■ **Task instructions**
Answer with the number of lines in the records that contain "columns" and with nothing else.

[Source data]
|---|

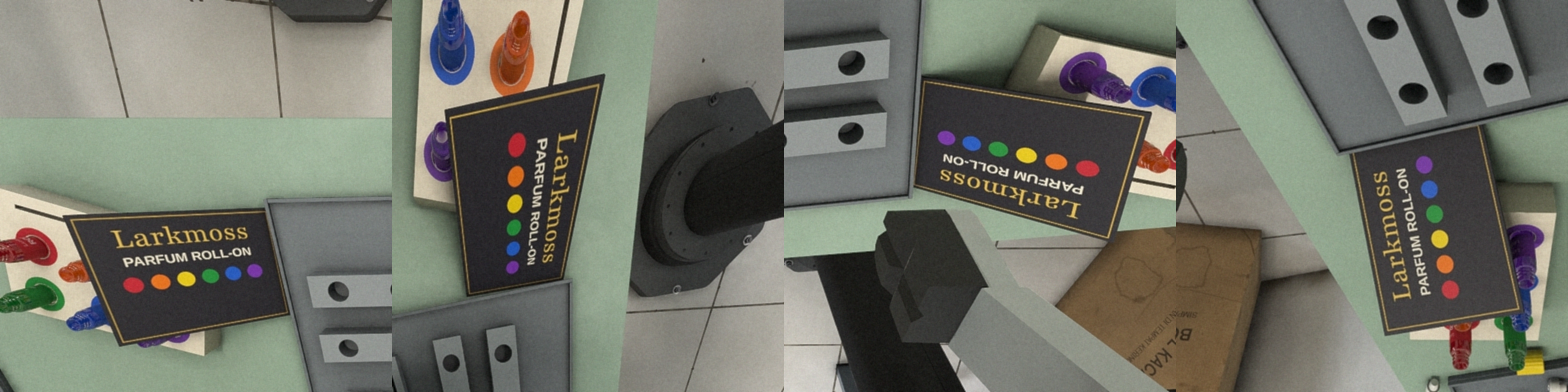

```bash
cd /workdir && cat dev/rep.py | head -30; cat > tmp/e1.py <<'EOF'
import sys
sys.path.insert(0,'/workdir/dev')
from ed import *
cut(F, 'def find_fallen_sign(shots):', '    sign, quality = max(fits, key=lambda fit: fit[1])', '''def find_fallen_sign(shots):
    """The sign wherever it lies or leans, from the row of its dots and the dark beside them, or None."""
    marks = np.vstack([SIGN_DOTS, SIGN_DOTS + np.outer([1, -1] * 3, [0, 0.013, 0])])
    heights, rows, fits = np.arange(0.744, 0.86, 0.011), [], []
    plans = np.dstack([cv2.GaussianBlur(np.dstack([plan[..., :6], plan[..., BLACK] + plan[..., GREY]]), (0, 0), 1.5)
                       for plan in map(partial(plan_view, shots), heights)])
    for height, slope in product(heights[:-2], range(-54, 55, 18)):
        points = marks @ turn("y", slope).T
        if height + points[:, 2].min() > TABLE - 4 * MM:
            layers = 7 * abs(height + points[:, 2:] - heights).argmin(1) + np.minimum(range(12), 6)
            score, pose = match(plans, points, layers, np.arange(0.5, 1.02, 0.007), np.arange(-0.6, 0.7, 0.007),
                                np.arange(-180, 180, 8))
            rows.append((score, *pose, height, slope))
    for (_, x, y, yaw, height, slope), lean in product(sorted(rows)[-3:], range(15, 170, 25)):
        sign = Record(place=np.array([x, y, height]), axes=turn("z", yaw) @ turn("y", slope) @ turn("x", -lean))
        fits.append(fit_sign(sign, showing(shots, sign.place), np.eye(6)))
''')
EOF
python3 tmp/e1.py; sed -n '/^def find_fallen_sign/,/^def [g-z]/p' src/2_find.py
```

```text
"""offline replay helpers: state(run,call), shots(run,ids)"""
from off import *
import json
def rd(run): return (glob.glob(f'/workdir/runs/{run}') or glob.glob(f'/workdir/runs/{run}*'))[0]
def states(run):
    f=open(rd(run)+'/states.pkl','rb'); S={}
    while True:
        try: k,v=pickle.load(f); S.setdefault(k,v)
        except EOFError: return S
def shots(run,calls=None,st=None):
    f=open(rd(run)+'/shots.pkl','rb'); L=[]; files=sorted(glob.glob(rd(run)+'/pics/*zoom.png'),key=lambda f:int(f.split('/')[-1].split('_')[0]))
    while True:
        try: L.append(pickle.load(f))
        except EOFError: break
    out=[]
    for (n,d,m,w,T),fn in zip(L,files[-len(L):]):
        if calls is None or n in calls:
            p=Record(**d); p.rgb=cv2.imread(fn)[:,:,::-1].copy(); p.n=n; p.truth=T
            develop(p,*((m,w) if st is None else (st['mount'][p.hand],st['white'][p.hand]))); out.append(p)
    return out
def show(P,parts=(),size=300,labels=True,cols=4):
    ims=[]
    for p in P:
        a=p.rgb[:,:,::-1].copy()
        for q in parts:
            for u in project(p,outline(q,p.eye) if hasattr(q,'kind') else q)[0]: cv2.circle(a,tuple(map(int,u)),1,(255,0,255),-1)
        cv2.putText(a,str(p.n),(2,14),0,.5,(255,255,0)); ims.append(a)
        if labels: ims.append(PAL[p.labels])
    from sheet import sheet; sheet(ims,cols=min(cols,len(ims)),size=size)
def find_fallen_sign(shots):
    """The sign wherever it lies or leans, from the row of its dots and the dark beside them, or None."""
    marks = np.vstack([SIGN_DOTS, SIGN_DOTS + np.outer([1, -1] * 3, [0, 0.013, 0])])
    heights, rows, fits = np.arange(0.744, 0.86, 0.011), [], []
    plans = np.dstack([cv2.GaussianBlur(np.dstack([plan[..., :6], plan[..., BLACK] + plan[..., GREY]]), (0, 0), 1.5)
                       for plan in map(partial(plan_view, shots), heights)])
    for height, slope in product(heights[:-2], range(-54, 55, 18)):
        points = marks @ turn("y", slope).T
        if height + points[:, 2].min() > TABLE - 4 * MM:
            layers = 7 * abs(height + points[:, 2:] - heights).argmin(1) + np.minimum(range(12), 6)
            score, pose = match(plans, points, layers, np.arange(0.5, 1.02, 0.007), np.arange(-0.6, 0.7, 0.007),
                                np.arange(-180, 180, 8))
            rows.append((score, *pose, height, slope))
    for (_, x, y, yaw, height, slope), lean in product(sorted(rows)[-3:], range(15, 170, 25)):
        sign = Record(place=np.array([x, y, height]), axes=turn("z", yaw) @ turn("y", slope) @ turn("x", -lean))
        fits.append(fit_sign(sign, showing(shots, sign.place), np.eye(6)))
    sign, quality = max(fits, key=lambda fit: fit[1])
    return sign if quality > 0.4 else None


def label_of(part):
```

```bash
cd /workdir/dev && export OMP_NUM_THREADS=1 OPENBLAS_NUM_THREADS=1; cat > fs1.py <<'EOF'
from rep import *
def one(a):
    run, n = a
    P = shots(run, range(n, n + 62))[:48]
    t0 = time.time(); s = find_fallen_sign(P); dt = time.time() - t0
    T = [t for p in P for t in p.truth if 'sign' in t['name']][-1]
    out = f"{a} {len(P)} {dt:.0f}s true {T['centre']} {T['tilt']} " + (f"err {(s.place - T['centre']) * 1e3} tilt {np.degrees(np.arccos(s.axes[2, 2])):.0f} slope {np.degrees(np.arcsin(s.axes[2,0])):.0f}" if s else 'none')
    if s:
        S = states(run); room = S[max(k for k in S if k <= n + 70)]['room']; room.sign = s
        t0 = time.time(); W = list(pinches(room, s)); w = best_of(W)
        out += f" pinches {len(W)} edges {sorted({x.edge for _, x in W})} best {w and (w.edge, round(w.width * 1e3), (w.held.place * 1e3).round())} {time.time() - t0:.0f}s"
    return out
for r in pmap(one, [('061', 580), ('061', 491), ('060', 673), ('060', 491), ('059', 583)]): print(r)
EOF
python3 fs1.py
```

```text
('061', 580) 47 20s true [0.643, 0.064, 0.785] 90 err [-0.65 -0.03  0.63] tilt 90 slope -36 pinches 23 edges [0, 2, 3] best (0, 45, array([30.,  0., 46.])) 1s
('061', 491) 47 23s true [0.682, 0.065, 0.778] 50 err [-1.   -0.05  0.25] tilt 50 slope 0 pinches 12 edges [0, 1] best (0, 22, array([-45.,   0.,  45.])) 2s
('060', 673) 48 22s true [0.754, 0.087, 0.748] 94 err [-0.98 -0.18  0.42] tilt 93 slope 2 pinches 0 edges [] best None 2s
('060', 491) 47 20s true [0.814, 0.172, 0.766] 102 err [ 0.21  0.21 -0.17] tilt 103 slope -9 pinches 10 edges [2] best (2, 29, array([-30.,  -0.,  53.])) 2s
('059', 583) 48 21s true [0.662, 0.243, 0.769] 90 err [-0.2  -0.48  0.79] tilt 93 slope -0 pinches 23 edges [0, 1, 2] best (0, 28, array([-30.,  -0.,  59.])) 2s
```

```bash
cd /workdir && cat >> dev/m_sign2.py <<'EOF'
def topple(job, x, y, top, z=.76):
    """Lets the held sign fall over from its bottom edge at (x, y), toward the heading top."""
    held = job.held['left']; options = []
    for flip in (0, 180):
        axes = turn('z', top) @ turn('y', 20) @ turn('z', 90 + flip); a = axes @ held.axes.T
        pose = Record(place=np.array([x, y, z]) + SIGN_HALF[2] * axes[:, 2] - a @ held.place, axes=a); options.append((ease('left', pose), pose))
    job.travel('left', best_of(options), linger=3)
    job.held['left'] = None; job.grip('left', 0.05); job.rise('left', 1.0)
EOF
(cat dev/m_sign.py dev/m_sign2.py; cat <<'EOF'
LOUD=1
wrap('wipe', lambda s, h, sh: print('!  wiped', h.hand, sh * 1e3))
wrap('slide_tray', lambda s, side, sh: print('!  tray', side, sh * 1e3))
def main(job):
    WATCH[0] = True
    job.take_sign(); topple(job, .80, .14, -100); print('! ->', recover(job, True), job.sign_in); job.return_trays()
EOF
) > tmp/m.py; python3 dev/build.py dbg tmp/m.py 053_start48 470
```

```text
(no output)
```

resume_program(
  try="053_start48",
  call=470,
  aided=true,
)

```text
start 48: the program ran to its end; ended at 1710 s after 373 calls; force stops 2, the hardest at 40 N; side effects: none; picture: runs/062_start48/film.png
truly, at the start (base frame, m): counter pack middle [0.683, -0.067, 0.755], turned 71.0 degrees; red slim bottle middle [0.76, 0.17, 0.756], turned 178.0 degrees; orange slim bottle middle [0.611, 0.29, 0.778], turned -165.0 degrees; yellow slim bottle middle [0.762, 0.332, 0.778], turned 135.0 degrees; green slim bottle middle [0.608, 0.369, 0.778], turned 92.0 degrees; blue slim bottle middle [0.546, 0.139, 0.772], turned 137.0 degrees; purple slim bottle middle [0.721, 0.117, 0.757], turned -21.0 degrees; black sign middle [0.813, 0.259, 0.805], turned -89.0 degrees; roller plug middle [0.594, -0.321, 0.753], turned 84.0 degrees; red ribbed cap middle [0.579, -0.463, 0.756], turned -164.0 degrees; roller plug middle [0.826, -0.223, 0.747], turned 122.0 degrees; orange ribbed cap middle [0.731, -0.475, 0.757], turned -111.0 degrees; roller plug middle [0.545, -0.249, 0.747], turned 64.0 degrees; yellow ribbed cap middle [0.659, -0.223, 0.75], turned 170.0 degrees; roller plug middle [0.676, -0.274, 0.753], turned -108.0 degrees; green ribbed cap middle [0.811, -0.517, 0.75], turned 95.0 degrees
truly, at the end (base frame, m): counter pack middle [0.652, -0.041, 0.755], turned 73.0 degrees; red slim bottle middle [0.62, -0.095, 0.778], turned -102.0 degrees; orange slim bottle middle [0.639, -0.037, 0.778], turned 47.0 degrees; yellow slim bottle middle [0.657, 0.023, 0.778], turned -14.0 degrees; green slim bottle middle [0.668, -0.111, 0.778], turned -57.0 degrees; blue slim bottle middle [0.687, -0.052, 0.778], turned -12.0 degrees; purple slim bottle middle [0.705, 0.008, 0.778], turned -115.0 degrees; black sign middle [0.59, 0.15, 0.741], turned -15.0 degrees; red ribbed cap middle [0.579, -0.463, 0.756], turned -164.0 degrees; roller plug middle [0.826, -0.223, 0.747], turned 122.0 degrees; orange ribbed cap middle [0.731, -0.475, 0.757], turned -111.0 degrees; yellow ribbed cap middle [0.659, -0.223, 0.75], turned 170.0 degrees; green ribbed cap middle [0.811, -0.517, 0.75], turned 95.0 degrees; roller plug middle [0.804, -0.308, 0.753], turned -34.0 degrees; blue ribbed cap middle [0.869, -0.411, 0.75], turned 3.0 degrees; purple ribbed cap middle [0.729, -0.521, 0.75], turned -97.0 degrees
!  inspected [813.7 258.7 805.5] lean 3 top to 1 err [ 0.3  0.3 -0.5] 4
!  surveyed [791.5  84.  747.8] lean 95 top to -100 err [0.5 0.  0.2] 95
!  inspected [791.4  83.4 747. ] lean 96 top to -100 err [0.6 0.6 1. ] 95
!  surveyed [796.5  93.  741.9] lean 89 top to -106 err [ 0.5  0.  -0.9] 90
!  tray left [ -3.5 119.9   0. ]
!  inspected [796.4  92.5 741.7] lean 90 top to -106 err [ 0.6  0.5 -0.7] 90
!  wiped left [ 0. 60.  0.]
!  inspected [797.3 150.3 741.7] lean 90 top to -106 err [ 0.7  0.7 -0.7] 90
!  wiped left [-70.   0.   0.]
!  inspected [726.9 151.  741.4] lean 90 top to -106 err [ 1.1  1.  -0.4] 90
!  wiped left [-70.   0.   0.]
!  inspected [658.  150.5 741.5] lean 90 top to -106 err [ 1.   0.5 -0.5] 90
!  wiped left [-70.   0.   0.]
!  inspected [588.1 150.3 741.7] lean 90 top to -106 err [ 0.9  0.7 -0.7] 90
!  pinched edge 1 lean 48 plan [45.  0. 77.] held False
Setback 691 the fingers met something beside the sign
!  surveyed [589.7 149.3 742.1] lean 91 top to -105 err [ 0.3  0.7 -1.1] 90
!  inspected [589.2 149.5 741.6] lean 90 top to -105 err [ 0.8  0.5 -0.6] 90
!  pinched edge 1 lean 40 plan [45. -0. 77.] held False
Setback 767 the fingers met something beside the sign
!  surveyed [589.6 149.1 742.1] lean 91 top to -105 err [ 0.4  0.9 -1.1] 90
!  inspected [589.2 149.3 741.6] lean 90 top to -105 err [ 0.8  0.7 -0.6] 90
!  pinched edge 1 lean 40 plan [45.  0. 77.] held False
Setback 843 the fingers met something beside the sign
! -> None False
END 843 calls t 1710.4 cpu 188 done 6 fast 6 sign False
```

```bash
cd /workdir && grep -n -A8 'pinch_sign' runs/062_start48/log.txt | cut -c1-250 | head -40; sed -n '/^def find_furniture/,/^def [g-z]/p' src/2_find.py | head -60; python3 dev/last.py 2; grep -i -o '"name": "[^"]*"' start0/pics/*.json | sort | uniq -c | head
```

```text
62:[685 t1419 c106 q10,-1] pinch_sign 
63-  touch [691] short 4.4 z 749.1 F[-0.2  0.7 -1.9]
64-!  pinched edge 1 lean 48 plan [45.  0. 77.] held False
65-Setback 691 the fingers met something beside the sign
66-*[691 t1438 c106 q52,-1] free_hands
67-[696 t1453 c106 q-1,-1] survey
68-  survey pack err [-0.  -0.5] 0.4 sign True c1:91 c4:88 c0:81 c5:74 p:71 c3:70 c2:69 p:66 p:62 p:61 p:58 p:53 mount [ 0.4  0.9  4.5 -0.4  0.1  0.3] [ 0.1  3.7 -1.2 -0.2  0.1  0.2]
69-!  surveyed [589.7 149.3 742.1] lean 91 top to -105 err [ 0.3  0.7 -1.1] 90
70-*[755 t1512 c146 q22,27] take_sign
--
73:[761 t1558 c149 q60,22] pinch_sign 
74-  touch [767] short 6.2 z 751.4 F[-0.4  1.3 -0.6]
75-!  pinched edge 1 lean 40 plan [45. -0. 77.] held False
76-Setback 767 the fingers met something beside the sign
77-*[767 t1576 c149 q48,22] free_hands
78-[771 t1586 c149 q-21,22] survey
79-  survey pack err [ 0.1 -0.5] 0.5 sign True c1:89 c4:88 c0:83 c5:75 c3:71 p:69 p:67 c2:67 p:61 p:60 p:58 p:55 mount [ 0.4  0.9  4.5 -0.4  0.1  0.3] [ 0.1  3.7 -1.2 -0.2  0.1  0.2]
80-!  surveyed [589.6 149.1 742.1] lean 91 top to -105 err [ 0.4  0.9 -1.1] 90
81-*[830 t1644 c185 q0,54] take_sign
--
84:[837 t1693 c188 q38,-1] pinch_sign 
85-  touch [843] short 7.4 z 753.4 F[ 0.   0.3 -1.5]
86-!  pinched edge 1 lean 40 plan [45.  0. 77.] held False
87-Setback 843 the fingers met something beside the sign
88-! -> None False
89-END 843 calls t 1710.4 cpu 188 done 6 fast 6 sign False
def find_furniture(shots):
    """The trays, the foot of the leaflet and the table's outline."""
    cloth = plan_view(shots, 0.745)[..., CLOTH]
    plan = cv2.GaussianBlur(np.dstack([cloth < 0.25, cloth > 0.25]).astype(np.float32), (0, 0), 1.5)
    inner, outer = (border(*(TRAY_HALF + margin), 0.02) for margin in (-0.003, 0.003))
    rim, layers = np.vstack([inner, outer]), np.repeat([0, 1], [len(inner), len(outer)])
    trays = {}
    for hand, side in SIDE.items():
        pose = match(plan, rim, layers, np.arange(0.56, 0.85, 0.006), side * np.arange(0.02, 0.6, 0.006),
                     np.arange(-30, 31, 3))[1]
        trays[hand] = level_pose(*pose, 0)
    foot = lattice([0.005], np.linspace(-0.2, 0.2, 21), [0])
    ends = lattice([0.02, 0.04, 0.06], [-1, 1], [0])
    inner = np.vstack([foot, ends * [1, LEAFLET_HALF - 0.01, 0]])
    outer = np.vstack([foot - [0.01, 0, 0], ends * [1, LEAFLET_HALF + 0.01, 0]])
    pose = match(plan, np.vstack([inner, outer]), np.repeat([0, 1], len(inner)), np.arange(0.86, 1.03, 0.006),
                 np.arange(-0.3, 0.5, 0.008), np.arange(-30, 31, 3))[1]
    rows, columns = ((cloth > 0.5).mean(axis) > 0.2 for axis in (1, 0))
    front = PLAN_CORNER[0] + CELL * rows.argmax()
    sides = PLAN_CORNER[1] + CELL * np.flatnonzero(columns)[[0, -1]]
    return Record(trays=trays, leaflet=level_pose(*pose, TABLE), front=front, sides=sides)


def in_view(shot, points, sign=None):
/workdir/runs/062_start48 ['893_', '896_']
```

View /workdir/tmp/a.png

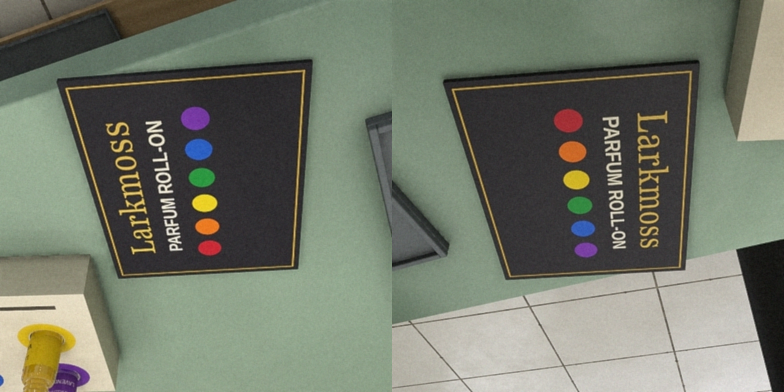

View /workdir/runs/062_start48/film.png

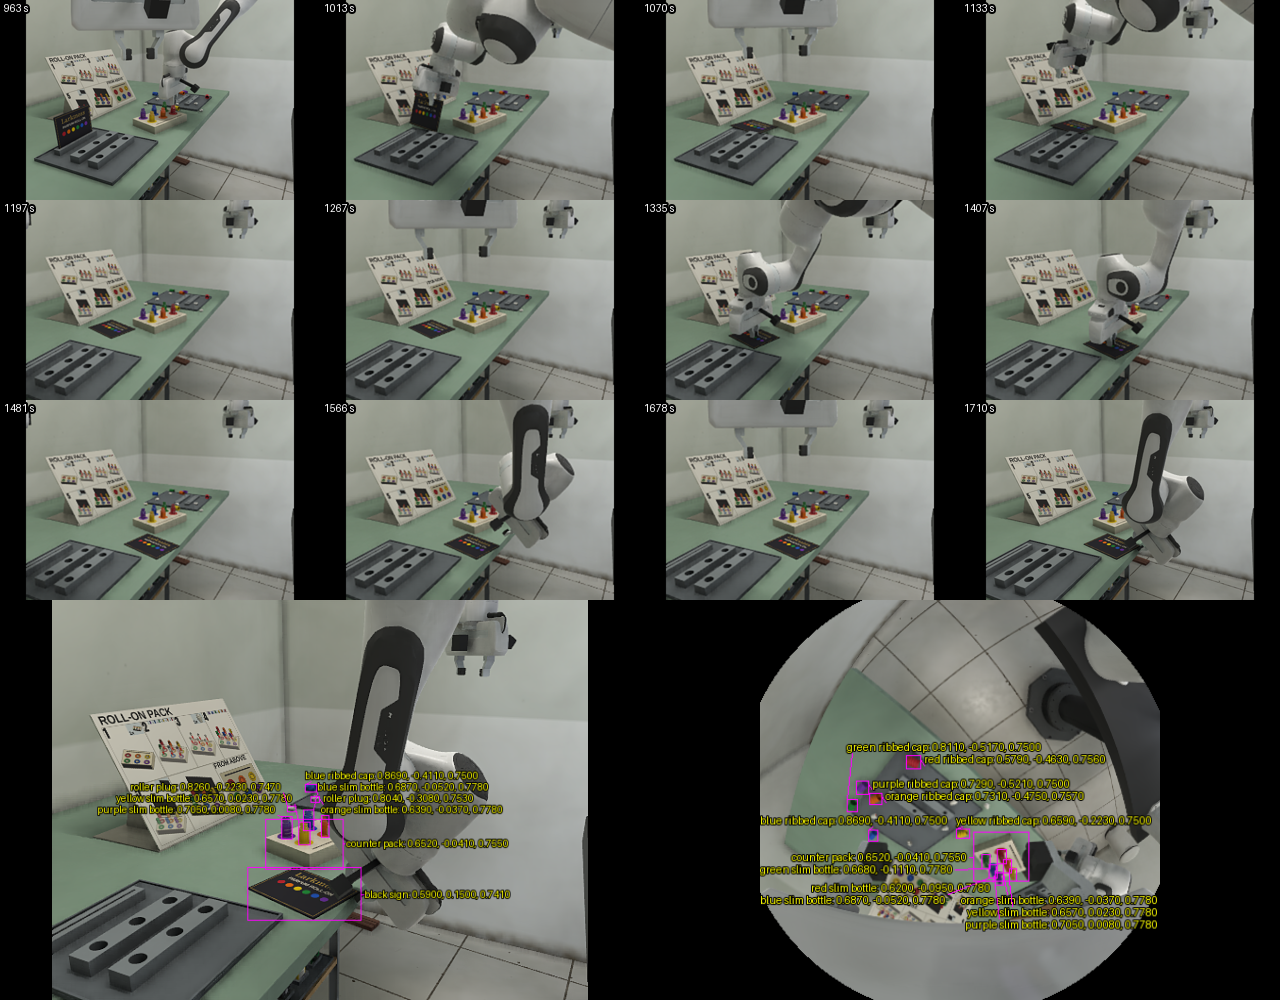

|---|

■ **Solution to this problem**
2